Spain: More than 1,700 people lost their lives trying to reach Spain in 2020, the highest figure ever recorded

The Andalusian Association for Human Rights criticises the “vast resources” given to preventing migration, in contrast with the “absolute lack of investment in reception.” There was a 756% increase in arrivals in the Canary Islands in 2020.


Press release originally published by Asocicación Pro Derechos Humanos de Andalucía on 22 March 2021, translation by Statewatch. Full report available here (link to pdf).


Andalusia, 22 March 2021. On the day after the International Day for the Elimination of Racial Discrimination, the Andalusian Association for Human Rights (APDHA) has published its report Human Rights at the Southern Border 2021, in which it denounces the fact that, according to the organisation’s annual analysis, 1,717 people have lost their lives trying to reach Spain over the last year, the highest figure ever recorded.

“This is the result of criminal migration policies for which the European Union and the government of Spain are both responsible,” says the organisation, that recorded a 29% increase in the number of people who tried to reach safety by crossing our borders in 2020, compared to 2019.

The association once again puts into sharp relief the volatility of the plans designed by the Spanish government to try to reduce the arrival of migrant persons, with enormous consequences in terms of the cost in human lives. The report denounces the migration policies developed by the Spanish government and the EU, whose sole objective is to control migrants and refuse them entry at the southern border.

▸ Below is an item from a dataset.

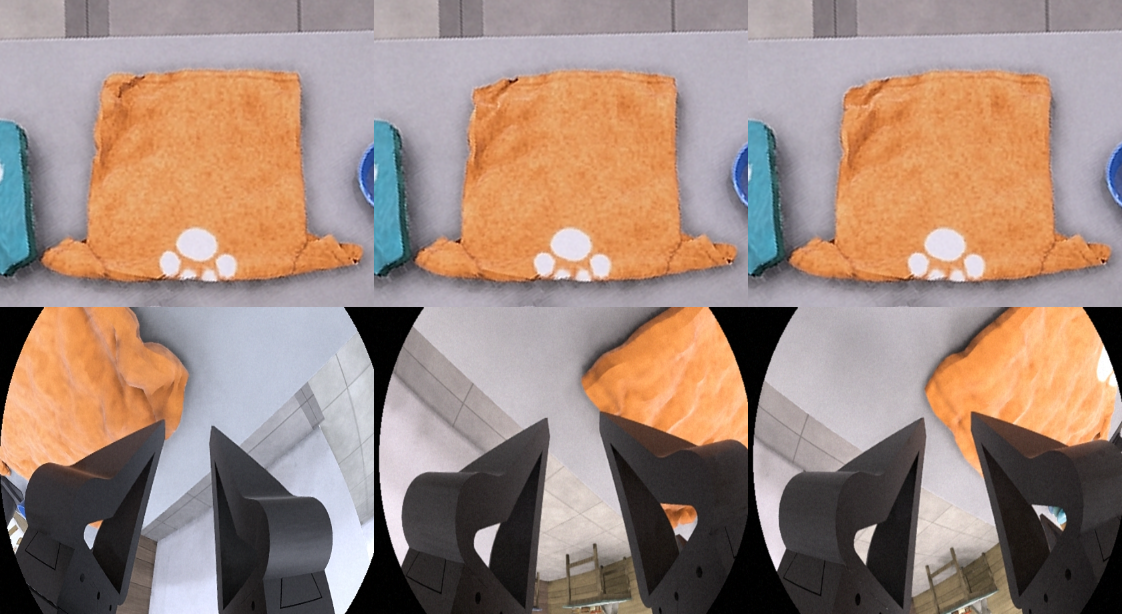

For APDHA, migration is inherent in the history of humanity and nowadays its roots lie in the great fractures that criss-cross the globe. Fractures between the global north and global south, fractures provoked by the climate emergency, unending wars, the exhaustion of natural resources by the countries of the global north and, this year, the fracture caused by the COVID-19 pandemic. “To try to contain migrations through repression, militarisation and criminalisation, as Spain and the EU repeatedly try to do, is a plan that is condemned to failure,” says APDHA.

All the resources directed towards migration policies focus exclusively on avoiding the arrival, or attempting to expel, people who risk their lives trying to reach Spanish territory via the southern border, “despite the fact that, curiously, they make up just 4.3% of the total of people who enter Spain,” explains the report.

The report details that these “vast resources” come from the development of the Integrated External Surveillance System (Sistema Integrado de Vigilancia Exterior, SIVE), whose cost soars above €300 million euros, the maintenance of detention centres (Centros de Internamiento para Extranjeros, CIE, and Centros de Atención Temporal de Extranjeros, CATE) spread across Andalusia, the detention centres in Ceuta and Melilla (Centros de Estancia Temporal de Inmigrantes, CETI) and the fences in both cities that, in the words of APDHA, constitute a “bottomless pit for the resources of the state.” Furthermore, the deployment of patrols or of Frontex and the “multi-million purchase of improperly-conditioned cooperation with third countries (Morocco, Mauritania, Mali, Sudan, Chad, Guinea, Gambia, Ivory Coast and Senegal) so that they serve as buffer states and border guards for the EU.” APDHA condemns the fact that all this comes at “an incalculable price of human rights violations in which the Spanish government is complicit.”

The reports analyses how, although the pandemic initially put the brakes on migratory flows, it then spurred the flight of thousands of young people from the Sahel, Sahara, Morocco and Algeria. It can be seen, says the report, how workers in the tourism, fisheries and precarious sectors have been left with no resources due to anti-COVID measures, instead choosing to try to cross the Atlantic or to facilitate those journeys with their vessels.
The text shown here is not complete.